During that era, Garza Sr. said the Oasis team really challenged themselves to go after “bigger and better clients,” paving the way for successful future years.

He also pointed to the company being self-financed – buying assets with cash rather than financing – as a key strategy to staying in the black.

In 2025, Oasis was back up to $40 million and moving 100 to 150 loads per day for a total of over 19,500 loads covering some 30 million miles.

Garza Jr. also owns four trucks through Oasis Trucking, a separate LLC, to serve clients who require that brokers run their own trucks.

One of Oasis’ major clients is Weyerhaeuser, which has had a big role in delivering construction materials, heat exchangers and more to Amazon data center projects, both locally in Oregon and across the western U.S., Garza Sr. said.

“I thought the rest of my life I was going to haul potatoes, onions and wheat. It’s really an awesome feeling to live to see the maturity and the expansion of our customers the way it has expanded to work with multibillion-dollar companies known around the world,” he said.

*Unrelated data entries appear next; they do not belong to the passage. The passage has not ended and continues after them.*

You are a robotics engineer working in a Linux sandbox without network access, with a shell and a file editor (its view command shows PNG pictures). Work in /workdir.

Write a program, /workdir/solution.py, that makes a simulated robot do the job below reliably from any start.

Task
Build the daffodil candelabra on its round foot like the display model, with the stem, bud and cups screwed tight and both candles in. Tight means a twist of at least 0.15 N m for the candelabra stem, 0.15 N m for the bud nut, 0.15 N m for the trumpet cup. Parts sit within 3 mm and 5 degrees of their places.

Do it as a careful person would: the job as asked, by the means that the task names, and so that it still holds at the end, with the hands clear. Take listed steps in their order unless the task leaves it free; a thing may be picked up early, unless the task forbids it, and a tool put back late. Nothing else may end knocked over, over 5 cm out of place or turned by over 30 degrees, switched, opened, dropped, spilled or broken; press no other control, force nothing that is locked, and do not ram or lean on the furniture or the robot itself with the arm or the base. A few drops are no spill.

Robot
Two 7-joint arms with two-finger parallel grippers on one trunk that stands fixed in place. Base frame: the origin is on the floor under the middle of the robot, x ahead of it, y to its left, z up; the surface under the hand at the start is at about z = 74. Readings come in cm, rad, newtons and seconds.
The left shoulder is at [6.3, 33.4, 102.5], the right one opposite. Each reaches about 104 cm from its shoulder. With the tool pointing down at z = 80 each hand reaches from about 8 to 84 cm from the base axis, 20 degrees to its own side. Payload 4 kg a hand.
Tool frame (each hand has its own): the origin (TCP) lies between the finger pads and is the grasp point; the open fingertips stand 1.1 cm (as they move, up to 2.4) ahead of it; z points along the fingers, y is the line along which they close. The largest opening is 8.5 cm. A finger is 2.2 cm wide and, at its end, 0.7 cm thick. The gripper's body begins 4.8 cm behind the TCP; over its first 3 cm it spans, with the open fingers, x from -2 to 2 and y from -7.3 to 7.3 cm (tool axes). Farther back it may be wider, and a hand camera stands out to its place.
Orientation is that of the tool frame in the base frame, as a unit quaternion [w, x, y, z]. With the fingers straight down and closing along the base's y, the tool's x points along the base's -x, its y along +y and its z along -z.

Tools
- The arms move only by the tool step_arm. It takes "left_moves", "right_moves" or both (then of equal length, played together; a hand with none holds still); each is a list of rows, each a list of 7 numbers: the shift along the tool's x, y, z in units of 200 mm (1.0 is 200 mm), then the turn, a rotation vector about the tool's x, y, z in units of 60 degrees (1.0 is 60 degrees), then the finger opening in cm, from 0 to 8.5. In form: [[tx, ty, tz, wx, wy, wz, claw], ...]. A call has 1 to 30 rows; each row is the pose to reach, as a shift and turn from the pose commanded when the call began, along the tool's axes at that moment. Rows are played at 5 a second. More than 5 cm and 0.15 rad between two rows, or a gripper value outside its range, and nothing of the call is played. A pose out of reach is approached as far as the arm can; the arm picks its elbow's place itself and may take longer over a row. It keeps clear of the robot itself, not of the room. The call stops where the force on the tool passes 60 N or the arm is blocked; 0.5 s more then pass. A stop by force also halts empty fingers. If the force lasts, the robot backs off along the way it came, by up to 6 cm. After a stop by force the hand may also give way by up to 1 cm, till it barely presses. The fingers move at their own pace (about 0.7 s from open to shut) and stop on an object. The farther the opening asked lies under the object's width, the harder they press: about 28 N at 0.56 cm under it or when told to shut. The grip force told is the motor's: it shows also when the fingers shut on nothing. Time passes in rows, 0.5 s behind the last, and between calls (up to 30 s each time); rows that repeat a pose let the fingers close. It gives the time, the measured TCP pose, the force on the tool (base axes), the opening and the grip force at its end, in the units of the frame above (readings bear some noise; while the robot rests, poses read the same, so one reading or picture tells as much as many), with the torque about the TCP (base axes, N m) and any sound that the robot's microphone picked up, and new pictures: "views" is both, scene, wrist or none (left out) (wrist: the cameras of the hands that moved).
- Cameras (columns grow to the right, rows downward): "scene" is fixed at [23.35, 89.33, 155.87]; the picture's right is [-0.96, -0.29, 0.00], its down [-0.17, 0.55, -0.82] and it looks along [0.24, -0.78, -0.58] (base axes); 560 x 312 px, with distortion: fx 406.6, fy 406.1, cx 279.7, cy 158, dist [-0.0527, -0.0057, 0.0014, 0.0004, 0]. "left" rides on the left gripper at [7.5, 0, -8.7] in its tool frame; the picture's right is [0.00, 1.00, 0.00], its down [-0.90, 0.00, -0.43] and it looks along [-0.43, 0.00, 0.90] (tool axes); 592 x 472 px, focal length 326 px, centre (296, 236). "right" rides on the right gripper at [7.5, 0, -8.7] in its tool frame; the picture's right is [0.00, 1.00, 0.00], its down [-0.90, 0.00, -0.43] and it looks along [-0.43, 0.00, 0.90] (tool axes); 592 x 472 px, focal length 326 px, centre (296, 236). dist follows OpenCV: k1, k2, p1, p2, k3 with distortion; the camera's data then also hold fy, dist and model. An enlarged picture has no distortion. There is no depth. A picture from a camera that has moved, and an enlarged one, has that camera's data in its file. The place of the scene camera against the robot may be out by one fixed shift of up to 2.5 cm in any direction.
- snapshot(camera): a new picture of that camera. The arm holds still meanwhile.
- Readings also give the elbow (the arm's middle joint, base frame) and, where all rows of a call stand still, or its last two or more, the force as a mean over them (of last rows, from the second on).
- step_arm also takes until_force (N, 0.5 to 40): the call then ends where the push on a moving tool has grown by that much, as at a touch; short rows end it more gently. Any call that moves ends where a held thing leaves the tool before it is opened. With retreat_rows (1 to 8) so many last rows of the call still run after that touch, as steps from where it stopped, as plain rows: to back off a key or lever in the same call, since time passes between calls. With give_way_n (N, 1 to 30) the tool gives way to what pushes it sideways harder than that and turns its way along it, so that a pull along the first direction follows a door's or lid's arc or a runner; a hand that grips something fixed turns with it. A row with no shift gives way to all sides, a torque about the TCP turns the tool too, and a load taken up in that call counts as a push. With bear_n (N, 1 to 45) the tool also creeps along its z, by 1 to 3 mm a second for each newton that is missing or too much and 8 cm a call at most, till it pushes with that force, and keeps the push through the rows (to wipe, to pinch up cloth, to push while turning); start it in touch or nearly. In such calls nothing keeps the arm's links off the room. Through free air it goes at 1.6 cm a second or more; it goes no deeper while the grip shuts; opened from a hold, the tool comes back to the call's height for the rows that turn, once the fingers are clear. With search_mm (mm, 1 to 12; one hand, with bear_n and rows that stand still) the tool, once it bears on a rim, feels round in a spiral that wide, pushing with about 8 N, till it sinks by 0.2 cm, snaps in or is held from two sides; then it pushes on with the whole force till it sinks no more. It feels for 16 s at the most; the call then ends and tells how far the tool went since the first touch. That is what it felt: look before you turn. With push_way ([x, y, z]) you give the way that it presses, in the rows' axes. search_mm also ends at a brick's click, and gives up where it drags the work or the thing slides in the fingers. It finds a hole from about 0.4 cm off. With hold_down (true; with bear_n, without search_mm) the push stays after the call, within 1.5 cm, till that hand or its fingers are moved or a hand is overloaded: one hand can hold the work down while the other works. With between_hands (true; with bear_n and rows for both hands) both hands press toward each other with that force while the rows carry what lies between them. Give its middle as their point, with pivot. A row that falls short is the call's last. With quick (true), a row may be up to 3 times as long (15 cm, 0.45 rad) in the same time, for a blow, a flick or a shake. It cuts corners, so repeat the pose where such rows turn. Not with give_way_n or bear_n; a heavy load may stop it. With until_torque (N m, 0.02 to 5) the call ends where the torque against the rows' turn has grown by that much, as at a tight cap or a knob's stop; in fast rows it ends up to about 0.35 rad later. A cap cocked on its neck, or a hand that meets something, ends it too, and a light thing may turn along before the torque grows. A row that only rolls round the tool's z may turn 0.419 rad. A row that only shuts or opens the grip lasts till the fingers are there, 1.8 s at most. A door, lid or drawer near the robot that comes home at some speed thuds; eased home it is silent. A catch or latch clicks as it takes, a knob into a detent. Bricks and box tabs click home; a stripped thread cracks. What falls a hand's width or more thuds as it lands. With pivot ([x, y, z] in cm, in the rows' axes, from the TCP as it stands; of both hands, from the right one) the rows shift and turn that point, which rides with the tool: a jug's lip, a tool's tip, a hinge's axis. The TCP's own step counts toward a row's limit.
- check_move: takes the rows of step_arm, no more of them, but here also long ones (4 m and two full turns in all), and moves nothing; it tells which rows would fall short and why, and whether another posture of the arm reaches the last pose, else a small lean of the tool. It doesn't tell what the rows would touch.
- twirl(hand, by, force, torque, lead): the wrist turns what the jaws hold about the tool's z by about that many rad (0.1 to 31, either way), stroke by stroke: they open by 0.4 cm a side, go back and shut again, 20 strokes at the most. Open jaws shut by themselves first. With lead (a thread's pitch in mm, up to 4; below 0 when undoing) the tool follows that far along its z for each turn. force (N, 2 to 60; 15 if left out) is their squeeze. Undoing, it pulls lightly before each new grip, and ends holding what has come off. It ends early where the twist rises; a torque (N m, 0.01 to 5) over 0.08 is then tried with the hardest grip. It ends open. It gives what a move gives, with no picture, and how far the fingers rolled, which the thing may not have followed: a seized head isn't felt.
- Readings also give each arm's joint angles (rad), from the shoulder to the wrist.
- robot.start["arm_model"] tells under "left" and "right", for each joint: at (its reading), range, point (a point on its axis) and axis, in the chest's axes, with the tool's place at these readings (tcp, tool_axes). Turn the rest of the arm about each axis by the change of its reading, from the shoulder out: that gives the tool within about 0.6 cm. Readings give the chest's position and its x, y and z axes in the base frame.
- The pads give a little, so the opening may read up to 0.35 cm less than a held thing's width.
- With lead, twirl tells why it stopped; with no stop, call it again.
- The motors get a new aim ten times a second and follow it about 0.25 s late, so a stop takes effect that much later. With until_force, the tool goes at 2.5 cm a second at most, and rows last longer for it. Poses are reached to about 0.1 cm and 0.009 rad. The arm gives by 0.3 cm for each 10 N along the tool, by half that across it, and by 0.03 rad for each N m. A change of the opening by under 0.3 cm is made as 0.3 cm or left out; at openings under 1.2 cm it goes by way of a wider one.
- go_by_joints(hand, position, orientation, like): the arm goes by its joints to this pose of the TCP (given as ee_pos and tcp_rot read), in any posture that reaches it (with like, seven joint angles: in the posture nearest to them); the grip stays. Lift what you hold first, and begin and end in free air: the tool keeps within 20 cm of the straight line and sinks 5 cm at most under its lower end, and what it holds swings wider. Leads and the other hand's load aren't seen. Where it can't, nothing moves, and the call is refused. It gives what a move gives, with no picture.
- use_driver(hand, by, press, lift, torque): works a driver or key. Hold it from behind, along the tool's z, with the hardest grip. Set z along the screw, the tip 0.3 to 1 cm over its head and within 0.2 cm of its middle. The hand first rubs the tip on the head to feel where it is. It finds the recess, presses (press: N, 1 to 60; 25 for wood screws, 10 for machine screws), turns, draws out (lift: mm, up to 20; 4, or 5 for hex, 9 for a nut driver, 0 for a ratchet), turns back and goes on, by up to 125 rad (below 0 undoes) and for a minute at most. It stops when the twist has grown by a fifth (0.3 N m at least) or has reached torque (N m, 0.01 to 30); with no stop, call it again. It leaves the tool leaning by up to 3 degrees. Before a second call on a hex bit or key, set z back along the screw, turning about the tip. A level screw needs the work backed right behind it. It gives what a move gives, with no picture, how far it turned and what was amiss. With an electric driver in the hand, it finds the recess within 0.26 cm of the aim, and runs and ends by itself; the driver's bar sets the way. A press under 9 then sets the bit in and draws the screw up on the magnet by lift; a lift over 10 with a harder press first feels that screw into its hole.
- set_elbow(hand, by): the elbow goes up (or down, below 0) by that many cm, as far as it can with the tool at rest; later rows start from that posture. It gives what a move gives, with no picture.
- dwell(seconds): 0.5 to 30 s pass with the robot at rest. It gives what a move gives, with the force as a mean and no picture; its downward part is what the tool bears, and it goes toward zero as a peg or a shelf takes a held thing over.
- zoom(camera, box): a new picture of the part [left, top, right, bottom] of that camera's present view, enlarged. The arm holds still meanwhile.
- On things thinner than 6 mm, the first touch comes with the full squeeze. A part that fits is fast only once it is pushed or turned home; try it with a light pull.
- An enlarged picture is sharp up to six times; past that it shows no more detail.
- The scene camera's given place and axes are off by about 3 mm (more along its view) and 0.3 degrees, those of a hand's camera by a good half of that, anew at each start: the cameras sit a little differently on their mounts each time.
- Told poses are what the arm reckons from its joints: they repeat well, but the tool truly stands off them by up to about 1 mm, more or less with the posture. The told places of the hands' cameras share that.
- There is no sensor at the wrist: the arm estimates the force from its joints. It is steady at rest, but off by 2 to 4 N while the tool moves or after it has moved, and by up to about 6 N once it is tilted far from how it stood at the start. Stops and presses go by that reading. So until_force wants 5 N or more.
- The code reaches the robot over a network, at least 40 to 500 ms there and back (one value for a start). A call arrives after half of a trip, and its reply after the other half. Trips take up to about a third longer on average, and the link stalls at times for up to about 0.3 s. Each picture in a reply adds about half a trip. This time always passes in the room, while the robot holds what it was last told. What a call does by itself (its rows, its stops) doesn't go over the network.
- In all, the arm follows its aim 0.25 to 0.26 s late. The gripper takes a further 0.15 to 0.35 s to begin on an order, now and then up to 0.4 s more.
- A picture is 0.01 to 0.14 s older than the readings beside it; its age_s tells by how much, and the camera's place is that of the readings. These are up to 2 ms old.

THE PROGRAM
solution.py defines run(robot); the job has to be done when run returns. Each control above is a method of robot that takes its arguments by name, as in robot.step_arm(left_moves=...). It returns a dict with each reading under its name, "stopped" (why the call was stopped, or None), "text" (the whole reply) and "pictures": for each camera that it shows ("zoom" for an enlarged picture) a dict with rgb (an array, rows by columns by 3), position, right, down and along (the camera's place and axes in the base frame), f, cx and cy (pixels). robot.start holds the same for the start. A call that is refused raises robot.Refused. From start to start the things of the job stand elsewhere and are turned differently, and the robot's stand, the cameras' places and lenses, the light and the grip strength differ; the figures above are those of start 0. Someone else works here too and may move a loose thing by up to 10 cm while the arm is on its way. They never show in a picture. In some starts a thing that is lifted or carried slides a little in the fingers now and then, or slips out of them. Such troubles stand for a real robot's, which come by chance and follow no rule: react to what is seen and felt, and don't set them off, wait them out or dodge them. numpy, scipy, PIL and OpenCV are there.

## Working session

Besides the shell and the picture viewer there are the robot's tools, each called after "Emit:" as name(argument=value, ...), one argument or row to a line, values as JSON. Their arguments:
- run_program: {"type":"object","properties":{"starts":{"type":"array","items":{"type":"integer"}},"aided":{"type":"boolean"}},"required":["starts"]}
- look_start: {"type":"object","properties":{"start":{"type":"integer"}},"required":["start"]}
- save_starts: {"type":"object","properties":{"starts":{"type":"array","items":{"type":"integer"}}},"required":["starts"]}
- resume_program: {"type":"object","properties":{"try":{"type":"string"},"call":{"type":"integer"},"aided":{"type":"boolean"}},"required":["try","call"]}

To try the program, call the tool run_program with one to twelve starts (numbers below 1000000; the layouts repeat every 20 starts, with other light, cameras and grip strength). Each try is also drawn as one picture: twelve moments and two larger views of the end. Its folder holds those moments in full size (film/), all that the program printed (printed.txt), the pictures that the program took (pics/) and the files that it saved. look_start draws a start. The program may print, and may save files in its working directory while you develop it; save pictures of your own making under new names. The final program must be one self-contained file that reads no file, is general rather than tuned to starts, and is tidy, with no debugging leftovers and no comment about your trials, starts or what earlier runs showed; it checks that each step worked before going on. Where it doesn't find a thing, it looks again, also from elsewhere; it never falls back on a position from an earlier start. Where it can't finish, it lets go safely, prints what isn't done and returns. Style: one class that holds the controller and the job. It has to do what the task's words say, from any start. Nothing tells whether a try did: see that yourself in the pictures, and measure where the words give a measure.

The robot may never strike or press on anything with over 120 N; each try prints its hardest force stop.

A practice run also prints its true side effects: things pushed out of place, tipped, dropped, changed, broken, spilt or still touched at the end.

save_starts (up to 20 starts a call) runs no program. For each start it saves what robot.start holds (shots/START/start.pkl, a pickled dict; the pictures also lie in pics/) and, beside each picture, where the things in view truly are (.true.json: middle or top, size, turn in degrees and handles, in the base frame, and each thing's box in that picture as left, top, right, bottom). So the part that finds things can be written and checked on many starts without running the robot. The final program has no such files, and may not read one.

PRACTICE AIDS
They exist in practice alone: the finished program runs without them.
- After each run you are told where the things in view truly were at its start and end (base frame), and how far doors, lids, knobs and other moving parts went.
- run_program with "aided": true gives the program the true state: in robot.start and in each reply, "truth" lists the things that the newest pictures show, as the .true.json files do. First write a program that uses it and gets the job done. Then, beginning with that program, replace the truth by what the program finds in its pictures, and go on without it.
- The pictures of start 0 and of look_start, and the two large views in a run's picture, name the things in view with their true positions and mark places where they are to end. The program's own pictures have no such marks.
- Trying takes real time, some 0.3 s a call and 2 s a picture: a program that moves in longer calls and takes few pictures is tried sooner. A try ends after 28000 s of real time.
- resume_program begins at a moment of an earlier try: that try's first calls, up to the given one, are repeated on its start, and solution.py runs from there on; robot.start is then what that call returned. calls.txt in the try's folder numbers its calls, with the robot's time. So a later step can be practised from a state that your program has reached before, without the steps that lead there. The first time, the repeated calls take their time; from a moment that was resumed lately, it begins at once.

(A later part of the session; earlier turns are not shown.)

In March 2025, Oasis opened a new 2,500-square-foot office in Suite D of the Morgan Stanley building at 8202 W. Quinault Ave. in Kennewick.

With the assistance of a small airplane, a helicopter and its own hangar at the Bergman Aviation Center in Pasco, the mid-size company is literally poised to reach new heights this year by being able to meet customers where they are, Garza Sr. said.

“We’re looking forward to a huge year and looking forward to breaking some records,” he said. “We do not shrink back, we step up,” he added, citing a company slogan.

Giving back

Family and taking care of employees and customers have been key to the Garza family’s success. “Our customers like us because we’re so down-to-earth and family people, church people and have this awesome family foundation,” Garza Sr. Said.

He said the company’s success is a result of hard work, perseverance and being honest with customers.

“People, what they want is very clear communication – when your yes is a yes, and your no is a no. When it’s there, they respect that. You’re standing true to how you operate,” he said.

Garza Sr. regrets that his dad, also a trucker, died in an accident and didn’t live long enough to witness the company’s success.

“My dad died when he was 40 and he was full of dreams that he never got to fulfill,” said Garza Sr. said, who was 14 at the time, living in Mexico with his four siblings and didn’t end up finishing school.

With his son now at the helm, Garza Sr., 65, finds himself semi-retired. He said his momentum hasn’t slowed, that he is “living life to the fullest.”

He and his extended family are staying busy in their spare time, volunteering with and donating to a number of local and global charitable organizations like Caring Hearts, Mirror Ministries, Convoy of Hope, Instituto Biblico Canaan, Victory Outreach and Faith Assembly of Pasco.

The family also donates musical instruments to children in need.

“I thank God every day for his mercies and for allowing us to live this lifestyle,” he said.

Oasis Freight Transport: 8202 W. Quinault Ave., Suite D, Kennewick, 509-760-7287, oftrans.com.